In dem größeren Teile der Türkei sind die Slawen zwar der direkten Herrschaft der Türken untertan, doch wählen sie ihre lokalen Behörden selbst; mancherorts (in Bosnien) hat man sie zu dem Glauben ihrer Eroberer bekehrt. Nur in zwei Gebieten der Türkei hat sich die slawische Rasse ihr politisches Leben erhalten oder erobert. Eins davon ist Serbien, das Tal der Morawa, eine Provinz mit scharf gezogenen natürlichen Grenzlinien, die vor sechshundert Jahren eine hervorragende Rolle in der Geschichte dieser <12> Regionen spielte. Lange Zeit von den Türken unterjocht, erhielten die Serben durch den russischen Krieg von 1806 die Möglichkeit einer selbständigen Existenz, wenn auch unter türkischer Oberherrschaft. Seitdem ist Serbien immer unter dem unmittelbaren russischen Protektorat verblieben. Doch, ebenso wie in der Moldau und der Walachei, hat diese politische Selbständigkeit neue Bedürfnisse gezeitigt und Serbien einen größeren Verkehr mit dem westlichen Europa aufgezwungen Die Zivilisation begann Wurzel zu fassen, der Handel dehnte sich aus, neue Ideen entstanden, und so finden wir inmitten der Hochburg der russischen Machtsphäre, im slawischen, orthodoxen Serbien, eine antirussische Fortschrittspartei (natürlich sehr bescheiden in ihren Reformbestrebungen), deren Haupt der Ex-Finanzminister Garaschanin ist.

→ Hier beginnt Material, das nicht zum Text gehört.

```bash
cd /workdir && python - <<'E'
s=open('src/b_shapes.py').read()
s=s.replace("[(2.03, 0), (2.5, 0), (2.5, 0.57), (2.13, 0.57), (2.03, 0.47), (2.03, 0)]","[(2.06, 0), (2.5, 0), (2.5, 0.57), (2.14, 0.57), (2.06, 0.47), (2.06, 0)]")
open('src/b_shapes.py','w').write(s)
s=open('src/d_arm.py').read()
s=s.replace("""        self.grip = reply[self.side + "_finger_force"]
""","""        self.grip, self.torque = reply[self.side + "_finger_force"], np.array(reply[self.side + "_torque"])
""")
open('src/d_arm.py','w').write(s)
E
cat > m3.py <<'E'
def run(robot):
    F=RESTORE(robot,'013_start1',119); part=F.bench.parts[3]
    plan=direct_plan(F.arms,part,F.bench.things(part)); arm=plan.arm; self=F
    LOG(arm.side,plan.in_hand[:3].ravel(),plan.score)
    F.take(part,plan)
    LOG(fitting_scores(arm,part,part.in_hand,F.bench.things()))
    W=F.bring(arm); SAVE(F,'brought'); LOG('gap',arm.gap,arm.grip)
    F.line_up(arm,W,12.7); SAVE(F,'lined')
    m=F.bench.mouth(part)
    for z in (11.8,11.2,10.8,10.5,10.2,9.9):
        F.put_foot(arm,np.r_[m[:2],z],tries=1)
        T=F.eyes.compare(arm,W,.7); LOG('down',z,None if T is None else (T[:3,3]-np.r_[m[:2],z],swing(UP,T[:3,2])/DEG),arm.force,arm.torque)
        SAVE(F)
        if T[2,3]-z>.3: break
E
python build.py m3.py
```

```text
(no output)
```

Sollte die griechisch-slawische Bevölkerung jemals zur Herrschaft in dem Lande kommen, das sie bewohnt und in dem sie Dreiviertel der Gesamtbevölkerung ausmacht (7 Millionen), dann gibt es keinen Zweifel daran, daß dieselben Bedürfnisse nach und nach in ihrer Mitte zum Aufkommen einer antirussischen fortschrittlichen Partei führen würden, was bisher stets dann eintrat, wenn ein Teil dieser Bevölkerung halb-unabhängig von der Türkei geworden war.

Montenegro ist kein fruchtbares Tal mit verhältnismäßig großen Städten, sondern ein unfruchtbares, schwer zugängliches Bergland. Hier haben sich Räuberbanden eingenistet, welche die Ebenen brandschatzen und die Beute in ihren Bergfestungen aufhäufen. Diese romantischen, aber ziemlich rohen Herren sind schon lange eine Plage für Europa, aber es entspricht ganz der Politik Rußlands und Österreichs, daß sie das Recht der Bewohner der schwarzen Berge verteidigen, Dörfer niederzubrennen, die Einwohner zu ermorden und das Vieh fortzuführen.